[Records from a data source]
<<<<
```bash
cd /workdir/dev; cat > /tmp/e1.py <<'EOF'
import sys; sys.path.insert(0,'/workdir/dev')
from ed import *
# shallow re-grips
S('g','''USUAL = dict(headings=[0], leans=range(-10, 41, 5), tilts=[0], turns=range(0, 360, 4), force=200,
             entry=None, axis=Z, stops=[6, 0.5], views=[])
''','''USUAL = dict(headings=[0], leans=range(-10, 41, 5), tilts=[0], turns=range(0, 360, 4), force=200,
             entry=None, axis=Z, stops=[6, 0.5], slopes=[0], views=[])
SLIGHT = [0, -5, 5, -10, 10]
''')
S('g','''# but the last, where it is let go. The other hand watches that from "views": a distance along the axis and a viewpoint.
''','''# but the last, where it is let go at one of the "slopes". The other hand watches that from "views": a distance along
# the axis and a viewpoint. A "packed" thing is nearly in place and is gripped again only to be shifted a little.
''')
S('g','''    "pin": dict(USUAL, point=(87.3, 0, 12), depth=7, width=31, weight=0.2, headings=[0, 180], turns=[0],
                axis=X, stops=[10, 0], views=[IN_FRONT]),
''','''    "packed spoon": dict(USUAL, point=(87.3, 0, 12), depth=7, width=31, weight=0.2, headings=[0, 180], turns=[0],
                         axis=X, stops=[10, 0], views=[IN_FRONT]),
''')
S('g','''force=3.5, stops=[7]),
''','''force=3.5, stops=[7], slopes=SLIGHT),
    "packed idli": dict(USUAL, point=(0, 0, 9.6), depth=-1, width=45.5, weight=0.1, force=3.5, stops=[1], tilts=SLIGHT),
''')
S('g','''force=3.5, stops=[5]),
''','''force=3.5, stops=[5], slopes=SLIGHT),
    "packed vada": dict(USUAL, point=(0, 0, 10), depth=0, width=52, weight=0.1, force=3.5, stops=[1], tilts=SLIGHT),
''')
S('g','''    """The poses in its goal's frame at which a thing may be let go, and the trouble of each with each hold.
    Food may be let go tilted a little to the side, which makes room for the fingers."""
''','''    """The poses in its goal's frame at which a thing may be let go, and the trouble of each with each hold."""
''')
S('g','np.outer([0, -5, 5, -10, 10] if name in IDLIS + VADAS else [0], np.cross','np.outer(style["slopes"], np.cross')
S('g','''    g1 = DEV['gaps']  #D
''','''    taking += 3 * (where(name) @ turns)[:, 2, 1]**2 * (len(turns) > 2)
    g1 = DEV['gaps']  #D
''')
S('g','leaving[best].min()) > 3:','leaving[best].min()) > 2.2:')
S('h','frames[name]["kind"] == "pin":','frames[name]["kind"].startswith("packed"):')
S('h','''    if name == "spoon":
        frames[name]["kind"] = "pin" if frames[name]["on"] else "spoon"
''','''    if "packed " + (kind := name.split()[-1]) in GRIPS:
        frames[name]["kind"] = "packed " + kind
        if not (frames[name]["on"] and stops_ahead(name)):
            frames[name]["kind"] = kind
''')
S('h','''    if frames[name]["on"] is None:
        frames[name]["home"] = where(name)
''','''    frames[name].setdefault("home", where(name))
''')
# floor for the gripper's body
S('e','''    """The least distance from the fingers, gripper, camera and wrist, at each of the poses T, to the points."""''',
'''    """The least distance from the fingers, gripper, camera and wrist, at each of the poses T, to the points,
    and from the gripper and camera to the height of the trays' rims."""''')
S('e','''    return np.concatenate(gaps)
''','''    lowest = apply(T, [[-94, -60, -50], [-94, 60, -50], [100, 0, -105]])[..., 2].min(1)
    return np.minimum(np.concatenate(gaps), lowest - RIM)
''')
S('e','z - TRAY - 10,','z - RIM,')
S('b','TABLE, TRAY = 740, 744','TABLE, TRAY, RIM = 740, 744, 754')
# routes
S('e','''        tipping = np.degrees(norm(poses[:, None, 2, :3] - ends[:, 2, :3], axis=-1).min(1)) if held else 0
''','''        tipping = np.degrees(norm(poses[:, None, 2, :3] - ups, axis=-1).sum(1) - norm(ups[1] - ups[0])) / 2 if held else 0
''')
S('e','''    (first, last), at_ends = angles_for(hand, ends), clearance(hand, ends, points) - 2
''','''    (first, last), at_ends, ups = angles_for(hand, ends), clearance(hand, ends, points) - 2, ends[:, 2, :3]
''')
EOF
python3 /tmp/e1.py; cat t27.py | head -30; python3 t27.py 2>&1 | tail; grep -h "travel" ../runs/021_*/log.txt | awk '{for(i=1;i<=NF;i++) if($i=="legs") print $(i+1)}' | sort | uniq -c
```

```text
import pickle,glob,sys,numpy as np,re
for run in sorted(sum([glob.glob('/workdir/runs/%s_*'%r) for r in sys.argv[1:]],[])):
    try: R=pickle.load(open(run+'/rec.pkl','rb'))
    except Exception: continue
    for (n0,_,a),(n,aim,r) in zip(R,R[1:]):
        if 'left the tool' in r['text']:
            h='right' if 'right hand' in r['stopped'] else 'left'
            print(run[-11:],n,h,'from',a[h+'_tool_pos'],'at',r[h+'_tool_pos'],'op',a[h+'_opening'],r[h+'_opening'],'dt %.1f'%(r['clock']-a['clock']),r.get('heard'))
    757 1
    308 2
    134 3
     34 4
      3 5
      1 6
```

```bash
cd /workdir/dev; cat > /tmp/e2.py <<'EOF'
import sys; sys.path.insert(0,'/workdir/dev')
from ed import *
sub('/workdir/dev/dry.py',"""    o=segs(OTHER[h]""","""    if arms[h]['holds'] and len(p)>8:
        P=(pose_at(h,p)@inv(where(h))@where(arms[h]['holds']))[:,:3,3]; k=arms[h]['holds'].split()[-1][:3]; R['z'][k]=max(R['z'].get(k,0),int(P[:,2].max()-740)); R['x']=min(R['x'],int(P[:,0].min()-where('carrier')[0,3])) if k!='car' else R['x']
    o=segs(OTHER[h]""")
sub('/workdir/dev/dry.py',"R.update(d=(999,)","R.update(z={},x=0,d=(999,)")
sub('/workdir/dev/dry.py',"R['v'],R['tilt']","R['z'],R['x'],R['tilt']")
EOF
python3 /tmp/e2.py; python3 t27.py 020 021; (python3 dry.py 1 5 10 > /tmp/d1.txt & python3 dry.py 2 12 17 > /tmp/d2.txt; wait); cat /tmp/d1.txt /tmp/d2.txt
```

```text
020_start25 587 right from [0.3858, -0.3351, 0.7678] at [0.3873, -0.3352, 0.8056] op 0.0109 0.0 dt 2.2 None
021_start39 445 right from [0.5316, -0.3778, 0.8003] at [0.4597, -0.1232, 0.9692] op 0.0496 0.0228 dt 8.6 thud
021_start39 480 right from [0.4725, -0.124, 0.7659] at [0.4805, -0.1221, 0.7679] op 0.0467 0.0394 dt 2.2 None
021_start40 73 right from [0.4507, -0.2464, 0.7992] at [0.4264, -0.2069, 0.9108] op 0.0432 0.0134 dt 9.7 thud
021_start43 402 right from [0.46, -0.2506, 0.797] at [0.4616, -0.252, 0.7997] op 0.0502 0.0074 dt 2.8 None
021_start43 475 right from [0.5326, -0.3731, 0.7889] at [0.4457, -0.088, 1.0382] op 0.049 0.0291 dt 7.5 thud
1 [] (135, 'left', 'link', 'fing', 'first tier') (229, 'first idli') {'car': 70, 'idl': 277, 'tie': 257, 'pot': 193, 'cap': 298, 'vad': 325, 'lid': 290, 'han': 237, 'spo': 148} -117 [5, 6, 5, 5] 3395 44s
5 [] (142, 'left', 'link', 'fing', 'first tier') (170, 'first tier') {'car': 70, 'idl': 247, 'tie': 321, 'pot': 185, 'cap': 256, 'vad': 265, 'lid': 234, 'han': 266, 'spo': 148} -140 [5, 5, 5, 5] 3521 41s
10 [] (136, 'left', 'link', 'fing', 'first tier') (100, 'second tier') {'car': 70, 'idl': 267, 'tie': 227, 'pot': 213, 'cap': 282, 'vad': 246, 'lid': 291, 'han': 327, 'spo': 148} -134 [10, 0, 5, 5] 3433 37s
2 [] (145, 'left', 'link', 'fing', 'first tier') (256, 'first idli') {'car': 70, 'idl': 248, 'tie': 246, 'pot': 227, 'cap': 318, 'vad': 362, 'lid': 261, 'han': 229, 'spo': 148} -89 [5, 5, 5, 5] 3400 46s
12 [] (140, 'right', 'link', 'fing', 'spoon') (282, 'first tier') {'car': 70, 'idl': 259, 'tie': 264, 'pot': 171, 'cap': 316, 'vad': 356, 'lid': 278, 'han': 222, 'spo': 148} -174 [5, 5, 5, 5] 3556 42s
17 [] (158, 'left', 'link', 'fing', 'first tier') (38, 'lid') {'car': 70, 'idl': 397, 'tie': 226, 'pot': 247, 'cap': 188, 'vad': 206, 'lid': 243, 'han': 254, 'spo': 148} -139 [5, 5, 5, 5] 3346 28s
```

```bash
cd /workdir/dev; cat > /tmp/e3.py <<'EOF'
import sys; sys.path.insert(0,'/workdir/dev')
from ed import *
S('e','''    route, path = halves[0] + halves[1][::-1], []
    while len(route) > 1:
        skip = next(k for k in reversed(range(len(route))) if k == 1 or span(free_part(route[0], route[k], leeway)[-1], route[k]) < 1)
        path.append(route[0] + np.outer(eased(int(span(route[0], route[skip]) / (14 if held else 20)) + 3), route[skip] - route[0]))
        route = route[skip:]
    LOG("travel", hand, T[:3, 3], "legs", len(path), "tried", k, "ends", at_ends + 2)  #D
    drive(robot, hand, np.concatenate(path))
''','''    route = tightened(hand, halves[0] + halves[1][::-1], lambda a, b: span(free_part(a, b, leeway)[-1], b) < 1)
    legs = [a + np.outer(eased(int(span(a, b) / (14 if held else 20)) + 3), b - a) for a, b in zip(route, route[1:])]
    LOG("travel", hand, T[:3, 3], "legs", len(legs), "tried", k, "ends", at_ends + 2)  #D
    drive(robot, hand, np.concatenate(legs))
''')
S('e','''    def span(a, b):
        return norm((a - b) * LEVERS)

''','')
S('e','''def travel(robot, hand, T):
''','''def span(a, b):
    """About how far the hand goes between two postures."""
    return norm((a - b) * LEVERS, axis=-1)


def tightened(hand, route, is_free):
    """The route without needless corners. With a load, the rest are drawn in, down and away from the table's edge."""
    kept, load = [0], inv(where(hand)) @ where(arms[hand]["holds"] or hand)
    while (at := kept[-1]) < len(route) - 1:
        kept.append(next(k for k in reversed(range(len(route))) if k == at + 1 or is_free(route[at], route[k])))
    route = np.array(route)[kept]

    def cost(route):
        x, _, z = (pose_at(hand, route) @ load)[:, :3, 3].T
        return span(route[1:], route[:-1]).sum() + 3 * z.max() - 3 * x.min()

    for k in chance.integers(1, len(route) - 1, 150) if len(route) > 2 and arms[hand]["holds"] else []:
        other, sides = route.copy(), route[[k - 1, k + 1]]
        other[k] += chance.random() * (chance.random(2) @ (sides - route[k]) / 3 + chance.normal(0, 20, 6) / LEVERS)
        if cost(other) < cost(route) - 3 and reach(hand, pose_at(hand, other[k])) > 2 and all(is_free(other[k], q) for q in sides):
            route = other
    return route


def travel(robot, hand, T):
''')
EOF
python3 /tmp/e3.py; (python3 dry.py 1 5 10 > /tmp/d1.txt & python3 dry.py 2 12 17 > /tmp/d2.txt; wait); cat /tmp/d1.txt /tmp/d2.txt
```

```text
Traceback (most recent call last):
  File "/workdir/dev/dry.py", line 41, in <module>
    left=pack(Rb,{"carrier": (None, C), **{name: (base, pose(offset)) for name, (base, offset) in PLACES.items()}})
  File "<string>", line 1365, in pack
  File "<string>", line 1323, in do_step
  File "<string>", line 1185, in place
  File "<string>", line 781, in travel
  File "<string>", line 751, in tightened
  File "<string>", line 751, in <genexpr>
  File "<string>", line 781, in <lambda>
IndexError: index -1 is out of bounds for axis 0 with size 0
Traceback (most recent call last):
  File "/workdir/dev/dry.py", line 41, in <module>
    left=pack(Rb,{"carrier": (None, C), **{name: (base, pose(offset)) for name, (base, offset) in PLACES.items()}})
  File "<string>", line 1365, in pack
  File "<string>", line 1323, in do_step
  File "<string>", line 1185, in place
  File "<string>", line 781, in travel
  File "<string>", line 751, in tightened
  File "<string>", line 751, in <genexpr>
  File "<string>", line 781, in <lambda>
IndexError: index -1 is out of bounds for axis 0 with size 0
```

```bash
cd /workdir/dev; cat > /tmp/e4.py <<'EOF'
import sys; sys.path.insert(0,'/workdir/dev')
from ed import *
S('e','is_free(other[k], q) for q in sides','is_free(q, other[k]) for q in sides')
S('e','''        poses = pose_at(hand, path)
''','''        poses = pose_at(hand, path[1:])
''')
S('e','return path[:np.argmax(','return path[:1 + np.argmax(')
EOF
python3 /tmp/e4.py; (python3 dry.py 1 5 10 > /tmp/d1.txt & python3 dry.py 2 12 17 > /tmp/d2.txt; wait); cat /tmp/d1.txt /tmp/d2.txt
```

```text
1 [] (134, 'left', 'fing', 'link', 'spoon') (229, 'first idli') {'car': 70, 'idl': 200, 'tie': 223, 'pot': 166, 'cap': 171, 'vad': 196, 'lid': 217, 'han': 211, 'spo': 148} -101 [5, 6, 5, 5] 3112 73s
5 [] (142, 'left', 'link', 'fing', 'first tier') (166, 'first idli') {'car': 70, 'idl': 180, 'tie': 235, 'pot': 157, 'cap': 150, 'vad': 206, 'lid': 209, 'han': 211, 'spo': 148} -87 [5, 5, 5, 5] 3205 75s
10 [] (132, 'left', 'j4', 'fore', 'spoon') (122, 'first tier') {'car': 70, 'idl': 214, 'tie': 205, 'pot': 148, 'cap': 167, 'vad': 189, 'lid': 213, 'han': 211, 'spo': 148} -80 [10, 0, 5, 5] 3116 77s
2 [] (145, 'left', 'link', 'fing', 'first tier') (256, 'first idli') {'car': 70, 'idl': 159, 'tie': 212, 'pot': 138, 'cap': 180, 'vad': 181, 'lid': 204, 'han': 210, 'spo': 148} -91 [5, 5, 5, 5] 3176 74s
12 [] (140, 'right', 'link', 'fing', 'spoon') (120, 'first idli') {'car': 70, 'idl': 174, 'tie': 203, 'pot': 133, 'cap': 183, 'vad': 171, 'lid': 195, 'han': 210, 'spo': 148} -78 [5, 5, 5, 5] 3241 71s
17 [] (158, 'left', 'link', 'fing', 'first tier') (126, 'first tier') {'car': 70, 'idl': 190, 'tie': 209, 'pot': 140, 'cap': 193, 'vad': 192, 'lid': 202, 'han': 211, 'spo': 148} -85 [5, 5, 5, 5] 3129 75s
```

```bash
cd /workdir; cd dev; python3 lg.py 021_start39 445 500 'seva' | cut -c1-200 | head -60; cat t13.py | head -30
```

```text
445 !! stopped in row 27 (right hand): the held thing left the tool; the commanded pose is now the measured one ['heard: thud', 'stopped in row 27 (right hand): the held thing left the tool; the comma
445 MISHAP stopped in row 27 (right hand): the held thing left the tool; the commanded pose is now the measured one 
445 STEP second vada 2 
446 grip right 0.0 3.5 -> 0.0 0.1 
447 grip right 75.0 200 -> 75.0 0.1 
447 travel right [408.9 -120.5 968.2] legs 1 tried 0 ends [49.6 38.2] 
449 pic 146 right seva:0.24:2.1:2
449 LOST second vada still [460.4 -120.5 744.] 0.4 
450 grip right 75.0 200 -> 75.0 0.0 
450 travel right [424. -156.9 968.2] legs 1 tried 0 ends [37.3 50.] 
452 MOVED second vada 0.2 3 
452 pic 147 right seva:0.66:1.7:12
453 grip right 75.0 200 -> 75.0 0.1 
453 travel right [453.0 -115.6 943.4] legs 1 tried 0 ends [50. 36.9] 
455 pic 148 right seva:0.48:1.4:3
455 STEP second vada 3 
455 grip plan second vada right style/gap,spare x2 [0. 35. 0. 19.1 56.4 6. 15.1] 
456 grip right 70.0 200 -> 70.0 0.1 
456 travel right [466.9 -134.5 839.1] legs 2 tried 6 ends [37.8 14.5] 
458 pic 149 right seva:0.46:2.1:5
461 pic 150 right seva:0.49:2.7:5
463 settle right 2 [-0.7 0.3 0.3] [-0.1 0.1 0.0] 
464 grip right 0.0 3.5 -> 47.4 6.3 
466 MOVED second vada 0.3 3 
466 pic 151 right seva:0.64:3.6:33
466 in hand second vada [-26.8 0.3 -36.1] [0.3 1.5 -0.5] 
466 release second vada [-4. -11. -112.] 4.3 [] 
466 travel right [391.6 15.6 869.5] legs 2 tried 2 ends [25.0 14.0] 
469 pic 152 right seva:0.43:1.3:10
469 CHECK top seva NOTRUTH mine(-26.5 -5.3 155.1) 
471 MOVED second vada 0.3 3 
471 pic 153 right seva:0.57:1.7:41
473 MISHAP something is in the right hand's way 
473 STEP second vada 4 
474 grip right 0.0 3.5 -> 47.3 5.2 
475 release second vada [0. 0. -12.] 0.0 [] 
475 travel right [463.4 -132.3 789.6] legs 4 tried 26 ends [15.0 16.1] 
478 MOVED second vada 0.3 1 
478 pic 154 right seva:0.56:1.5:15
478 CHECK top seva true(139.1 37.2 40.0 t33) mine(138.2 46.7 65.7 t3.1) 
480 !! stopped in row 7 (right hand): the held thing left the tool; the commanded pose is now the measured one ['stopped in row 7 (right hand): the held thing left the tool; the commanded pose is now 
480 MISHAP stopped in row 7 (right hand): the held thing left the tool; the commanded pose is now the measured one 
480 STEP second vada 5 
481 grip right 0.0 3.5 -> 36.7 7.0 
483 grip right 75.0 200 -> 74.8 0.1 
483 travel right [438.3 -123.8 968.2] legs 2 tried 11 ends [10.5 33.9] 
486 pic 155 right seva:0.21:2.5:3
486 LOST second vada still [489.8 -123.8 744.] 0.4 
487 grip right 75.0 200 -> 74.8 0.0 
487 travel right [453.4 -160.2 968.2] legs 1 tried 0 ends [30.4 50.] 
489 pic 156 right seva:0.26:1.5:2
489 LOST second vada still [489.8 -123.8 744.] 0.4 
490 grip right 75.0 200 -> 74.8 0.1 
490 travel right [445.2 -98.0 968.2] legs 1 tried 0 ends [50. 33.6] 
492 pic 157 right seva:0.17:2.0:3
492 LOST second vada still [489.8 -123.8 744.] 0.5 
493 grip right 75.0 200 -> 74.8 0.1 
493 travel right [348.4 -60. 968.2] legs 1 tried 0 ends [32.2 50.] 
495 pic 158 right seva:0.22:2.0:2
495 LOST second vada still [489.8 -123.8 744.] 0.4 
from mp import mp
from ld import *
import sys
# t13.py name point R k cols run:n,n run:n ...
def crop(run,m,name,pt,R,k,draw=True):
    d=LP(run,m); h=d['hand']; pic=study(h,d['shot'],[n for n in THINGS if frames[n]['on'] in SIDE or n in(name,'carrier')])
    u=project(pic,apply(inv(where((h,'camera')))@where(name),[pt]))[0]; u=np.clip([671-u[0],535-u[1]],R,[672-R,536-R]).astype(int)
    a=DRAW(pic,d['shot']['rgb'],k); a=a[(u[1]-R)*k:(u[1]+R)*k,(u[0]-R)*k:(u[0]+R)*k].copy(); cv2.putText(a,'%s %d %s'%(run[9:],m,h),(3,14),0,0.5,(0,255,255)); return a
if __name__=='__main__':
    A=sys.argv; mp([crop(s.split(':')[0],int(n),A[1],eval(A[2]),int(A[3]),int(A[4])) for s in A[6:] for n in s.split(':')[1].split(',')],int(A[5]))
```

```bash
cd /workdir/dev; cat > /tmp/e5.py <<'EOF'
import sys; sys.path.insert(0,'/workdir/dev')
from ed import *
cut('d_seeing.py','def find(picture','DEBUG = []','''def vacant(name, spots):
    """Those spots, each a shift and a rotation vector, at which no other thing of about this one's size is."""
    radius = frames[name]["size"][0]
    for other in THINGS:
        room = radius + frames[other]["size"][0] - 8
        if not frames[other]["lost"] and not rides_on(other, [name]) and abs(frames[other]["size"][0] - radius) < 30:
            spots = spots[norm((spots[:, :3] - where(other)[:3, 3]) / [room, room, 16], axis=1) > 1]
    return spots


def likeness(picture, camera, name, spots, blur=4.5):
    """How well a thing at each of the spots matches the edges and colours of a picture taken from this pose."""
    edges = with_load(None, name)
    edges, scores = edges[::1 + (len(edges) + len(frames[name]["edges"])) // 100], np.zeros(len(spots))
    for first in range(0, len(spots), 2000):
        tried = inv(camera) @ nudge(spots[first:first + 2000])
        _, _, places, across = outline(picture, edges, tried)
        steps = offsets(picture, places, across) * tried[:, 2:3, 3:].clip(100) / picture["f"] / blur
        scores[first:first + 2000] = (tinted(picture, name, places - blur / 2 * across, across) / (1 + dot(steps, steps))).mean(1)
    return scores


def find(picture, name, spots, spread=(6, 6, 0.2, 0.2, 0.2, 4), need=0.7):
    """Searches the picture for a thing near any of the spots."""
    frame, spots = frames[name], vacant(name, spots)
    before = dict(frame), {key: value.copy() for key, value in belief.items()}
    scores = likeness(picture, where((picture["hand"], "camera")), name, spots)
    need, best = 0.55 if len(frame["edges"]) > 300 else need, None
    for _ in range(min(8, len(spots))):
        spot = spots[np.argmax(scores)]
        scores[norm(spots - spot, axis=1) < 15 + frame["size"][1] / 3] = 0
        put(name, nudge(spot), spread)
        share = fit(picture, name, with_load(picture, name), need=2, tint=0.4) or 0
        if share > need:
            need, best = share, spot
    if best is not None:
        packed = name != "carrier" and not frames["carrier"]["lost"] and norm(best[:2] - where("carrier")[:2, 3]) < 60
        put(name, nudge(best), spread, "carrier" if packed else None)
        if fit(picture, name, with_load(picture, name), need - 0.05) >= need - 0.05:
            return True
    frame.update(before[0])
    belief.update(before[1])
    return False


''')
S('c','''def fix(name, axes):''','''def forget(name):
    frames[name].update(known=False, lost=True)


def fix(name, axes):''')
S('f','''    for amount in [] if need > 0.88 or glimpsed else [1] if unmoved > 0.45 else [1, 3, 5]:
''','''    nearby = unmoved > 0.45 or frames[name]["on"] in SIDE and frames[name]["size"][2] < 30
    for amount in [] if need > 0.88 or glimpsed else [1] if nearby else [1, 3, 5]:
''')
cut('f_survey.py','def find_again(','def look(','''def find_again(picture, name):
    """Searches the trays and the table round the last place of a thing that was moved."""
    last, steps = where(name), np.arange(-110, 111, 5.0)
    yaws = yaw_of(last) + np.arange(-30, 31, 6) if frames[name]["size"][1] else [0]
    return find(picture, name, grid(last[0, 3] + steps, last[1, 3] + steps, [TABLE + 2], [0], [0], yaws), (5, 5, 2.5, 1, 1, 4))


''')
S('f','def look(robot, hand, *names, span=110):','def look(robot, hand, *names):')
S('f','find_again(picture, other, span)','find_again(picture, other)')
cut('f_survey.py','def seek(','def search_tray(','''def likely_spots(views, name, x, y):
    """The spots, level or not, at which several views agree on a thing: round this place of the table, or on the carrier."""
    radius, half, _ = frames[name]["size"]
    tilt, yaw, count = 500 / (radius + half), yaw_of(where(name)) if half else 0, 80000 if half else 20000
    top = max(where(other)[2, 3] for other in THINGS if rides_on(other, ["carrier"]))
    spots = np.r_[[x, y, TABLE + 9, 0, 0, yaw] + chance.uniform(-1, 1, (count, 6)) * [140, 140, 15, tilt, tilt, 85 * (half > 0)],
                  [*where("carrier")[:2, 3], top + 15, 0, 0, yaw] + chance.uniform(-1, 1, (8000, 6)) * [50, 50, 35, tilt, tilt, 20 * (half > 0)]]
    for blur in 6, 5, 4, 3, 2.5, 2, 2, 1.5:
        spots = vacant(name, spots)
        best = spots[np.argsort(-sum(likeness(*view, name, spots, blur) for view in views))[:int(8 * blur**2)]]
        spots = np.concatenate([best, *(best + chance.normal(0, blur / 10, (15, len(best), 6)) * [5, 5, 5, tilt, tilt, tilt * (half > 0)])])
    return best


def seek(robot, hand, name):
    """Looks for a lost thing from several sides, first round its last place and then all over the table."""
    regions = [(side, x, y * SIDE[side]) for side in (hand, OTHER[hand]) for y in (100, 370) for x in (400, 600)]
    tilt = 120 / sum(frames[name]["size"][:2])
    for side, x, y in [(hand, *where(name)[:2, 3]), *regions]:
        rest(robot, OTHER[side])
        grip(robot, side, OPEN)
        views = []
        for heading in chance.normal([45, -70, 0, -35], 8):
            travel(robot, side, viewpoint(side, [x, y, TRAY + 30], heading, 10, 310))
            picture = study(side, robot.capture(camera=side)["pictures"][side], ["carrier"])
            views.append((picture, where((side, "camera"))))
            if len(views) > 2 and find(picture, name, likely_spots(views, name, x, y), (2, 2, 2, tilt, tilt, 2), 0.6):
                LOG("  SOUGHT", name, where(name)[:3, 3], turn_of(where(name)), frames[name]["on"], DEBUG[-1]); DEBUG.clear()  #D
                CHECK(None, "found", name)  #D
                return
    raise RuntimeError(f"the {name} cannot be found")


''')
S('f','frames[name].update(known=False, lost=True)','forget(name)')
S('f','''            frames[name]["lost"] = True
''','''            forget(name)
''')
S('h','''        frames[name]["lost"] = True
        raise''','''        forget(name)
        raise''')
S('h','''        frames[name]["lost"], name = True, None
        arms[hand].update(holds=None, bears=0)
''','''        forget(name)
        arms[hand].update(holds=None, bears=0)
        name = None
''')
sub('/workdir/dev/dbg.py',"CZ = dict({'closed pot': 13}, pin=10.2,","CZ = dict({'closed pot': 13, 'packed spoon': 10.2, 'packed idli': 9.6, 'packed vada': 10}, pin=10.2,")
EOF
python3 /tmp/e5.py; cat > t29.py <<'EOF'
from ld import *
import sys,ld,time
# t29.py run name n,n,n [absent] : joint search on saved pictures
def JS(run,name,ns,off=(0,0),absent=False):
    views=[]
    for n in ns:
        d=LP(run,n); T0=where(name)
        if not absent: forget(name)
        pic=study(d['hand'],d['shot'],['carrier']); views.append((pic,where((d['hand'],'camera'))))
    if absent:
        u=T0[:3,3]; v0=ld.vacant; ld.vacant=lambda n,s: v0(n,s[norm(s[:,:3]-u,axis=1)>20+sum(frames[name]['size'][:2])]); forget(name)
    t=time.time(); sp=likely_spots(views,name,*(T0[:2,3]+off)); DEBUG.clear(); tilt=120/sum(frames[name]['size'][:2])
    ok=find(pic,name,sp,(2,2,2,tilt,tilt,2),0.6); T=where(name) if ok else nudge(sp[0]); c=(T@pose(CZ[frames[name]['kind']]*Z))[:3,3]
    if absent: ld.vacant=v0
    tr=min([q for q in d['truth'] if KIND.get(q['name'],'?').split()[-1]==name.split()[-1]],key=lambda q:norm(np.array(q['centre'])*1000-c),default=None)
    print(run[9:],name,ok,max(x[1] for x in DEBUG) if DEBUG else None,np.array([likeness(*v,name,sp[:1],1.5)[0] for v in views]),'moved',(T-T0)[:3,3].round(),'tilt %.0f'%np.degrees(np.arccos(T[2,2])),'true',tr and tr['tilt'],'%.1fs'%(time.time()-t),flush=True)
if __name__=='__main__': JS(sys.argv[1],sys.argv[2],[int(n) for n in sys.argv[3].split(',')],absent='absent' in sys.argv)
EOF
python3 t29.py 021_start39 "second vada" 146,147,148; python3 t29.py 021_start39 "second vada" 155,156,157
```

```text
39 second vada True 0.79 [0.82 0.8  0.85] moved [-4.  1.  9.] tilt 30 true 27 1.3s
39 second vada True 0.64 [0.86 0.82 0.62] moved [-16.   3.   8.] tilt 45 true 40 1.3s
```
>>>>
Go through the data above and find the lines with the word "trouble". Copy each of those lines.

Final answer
S('g','''    """The poses in its goal's frame at which a thing may be let go, and the trouble of each with each hold.
''','''    """The poses in its goal's frame at which a thing may be let go, and the trouble of each with each hold."""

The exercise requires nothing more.